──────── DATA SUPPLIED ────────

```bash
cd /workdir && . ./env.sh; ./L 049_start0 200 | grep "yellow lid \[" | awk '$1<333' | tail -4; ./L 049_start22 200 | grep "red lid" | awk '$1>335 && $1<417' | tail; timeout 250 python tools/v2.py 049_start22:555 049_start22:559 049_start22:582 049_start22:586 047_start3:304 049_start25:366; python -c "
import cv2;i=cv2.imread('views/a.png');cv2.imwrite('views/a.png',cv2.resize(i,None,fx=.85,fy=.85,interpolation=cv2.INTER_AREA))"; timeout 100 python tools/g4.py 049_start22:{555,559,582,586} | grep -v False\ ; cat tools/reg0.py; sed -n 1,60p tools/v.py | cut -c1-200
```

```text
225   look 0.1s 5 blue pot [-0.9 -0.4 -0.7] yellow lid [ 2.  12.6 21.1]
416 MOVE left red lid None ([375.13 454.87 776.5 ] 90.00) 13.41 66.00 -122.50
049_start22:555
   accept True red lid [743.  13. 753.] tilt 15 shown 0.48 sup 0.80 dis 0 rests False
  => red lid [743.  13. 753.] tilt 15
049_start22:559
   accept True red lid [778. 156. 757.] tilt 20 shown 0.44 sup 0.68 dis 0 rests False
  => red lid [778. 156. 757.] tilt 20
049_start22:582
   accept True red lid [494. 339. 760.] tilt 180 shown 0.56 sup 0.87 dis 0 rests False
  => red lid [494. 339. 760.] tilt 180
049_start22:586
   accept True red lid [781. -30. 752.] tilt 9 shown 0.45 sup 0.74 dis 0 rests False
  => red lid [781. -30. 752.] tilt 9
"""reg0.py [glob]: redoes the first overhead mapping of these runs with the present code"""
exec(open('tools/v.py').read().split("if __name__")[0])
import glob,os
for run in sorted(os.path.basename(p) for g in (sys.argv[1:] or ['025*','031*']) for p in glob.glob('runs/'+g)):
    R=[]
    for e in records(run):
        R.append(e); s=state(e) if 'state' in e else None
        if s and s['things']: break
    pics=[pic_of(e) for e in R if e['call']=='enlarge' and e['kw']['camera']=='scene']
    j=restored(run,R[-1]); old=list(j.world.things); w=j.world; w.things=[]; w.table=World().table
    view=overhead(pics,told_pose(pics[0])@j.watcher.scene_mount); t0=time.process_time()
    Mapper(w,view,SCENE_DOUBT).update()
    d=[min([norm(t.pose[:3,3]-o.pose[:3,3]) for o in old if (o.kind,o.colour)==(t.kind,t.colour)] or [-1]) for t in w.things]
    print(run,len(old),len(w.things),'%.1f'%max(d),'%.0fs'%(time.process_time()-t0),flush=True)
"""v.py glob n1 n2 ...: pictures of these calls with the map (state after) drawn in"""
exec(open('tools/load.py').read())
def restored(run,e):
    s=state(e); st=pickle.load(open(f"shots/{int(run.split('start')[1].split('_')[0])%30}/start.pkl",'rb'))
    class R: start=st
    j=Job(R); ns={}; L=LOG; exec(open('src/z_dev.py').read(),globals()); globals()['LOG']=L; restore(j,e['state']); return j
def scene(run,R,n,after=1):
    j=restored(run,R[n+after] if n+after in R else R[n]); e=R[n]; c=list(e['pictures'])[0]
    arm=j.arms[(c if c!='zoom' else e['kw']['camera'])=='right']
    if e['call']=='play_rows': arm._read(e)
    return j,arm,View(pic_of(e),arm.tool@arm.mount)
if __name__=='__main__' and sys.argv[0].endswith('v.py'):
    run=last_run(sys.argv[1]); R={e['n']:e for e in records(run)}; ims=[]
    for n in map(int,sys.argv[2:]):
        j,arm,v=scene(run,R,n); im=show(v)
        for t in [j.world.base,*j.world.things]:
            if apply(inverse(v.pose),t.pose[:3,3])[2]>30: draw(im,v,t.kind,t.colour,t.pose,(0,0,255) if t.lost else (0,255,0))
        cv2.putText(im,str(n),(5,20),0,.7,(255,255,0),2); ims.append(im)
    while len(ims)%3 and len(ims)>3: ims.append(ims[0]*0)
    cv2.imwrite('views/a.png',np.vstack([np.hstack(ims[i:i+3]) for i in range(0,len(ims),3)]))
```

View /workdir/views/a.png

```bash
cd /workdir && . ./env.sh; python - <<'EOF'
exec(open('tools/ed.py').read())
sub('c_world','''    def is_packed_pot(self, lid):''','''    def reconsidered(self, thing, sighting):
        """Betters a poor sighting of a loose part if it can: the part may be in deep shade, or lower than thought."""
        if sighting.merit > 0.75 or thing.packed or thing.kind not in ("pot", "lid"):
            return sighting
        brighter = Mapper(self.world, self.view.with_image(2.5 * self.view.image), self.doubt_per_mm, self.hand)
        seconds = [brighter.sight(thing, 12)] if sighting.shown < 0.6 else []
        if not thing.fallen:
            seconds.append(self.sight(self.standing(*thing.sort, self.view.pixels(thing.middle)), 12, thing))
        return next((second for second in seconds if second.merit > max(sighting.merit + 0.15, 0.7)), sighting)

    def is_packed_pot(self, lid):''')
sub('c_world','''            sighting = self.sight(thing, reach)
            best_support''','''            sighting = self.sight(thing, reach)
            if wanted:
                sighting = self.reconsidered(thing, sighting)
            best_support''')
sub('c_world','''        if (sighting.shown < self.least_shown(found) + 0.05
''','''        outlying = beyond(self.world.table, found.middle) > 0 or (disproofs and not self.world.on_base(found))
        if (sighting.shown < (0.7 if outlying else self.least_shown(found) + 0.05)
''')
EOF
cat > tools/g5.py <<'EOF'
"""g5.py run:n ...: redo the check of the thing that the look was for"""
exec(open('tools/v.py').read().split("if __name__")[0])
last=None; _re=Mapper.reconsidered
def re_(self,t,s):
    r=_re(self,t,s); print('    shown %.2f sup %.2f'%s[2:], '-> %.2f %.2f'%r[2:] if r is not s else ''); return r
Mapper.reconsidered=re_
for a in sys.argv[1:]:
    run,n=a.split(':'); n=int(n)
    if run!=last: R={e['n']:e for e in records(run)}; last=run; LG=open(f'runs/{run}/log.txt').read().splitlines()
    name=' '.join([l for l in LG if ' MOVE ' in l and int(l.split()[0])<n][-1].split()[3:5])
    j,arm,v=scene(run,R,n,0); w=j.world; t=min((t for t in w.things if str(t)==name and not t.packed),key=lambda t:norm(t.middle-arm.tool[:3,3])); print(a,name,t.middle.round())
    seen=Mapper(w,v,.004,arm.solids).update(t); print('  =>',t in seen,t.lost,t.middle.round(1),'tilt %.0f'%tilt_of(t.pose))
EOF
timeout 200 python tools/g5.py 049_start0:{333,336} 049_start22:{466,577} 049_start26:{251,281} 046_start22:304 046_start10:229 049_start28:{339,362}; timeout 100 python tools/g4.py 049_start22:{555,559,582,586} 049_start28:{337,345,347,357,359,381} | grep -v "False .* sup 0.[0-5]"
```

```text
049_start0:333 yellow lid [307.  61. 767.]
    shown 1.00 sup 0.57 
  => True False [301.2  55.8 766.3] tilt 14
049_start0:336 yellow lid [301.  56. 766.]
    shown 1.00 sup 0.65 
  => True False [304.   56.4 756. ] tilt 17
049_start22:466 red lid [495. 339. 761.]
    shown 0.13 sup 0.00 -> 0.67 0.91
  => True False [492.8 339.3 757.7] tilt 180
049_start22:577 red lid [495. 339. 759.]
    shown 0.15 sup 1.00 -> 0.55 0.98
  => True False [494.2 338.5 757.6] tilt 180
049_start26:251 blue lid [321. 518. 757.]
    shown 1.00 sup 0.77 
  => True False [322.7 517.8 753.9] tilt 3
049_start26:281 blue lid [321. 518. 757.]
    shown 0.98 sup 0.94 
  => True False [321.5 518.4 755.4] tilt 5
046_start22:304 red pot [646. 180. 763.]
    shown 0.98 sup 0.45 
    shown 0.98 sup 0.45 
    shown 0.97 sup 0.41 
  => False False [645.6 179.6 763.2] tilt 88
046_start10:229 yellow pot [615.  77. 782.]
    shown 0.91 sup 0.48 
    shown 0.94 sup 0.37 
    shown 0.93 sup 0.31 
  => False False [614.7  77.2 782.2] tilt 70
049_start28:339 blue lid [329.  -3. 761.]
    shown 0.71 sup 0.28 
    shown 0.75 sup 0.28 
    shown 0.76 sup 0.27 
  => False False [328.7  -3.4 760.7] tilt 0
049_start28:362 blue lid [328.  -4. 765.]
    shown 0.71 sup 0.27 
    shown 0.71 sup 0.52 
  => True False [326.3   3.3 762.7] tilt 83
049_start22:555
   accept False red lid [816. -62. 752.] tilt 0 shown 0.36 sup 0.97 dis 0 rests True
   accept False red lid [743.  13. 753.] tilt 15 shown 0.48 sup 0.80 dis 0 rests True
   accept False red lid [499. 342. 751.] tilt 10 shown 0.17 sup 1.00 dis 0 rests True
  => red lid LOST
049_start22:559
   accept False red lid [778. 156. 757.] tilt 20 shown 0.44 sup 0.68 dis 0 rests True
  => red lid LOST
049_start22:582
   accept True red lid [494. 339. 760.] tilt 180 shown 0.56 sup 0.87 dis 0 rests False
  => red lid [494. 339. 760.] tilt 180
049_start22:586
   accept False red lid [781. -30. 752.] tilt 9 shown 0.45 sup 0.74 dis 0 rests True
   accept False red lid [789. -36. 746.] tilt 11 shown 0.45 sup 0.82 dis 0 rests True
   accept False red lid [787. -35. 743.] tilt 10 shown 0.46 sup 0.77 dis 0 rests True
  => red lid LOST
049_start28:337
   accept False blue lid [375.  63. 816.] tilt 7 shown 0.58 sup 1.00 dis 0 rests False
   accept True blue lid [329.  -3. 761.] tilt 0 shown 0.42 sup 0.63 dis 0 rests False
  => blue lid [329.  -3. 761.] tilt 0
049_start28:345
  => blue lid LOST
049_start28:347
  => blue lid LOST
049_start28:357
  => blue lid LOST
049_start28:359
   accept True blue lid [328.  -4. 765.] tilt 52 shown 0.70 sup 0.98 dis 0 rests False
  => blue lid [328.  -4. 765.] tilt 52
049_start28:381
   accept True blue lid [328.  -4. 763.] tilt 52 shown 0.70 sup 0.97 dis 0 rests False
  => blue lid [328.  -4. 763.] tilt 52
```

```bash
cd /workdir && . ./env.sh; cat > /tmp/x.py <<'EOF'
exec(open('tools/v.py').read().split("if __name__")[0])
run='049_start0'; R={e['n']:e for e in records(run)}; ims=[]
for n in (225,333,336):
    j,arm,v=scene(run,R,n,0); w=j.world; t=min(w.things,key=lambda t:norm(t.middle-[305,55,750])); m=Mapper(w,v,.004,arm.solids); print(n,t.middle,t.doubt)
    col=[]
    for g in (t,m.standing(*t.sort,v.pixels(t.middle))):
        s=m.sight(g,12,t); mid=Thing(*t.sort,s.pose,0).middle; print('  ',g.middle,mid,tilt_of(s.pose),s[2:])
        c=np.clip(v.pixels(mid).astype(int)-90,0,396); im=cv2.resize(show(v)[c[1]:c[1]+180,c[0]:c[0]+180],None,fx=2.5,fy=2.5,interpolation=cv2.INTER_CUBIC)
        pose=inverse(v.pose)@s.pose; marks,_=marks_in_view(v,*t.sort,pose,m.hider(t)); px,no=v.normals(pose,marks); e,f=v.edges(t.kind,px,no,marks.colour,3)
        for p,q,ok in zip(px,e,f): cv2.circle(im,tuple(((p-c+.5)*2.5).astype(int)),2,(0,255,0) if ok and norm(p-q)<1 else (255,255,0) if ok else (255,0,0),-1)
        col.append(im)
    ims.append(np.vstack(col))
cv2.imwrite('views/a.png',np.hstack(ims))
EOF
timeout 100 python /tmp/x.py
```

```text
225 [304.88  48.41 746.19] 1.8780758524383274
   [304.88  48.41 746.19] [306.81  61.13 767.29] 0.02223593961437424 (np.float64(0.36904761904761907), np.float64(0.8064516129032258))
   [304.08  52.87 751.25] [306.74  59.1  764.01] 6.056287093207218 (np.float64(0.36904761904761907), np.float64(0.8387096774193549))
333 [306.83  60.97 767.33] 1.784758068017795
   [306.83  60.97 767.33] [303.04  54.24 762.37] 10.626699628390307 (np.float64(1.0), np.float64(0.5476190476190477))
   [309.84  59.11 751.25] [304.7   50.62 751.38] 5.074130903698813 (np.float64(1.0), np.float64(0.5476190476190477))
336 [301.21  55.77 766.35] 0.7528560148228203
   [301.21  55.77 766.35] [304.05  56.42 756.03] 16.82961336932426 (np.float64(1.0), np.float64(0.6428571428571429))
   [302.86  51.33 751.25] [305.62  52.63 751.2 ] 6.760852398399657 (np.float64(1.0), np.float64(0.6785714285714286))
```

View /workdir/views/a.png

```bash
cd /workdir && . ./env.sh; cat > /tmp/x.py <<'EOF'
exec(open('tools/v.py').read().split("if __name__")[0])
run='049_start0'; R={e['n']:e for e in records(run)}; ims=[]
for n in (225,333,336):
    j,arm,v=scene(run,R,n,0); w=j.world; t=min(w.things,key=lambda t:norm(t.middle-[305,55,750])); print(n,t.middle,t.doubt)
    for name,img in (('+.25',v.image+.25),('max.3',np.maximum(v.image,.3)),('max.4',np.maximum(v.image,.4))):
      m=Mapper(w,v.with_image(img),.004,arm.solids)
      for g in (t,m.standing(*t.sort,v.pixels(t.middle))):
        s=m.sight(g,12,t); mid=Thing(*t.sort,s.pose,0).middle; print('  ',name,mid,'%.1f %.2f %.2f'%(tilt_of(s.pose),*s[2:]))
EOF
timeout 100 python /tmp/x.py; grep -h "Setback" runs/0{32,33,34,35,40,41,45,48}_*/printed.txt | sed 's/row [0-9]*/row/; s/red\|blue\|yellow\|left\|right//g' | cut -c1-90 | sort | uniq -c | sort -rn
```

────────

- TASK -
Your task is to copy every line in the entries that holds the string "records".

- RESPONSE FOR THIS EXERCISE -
    for e in records(run):
    run=last_run(sys.argv[1]); R={e['n']:e for e in records(run)}; ims=[]
    if run!=last: R={e['n']:e for e in records(run)}; last=run; LG=open(f'runs/{run}/log.txt').read().splitlines()
run='049_start0'; R={e['n']:e for e in records(run)}; ims=[]
run='049_start0'; R={e['n']:e for e in records(run)}; ims=[]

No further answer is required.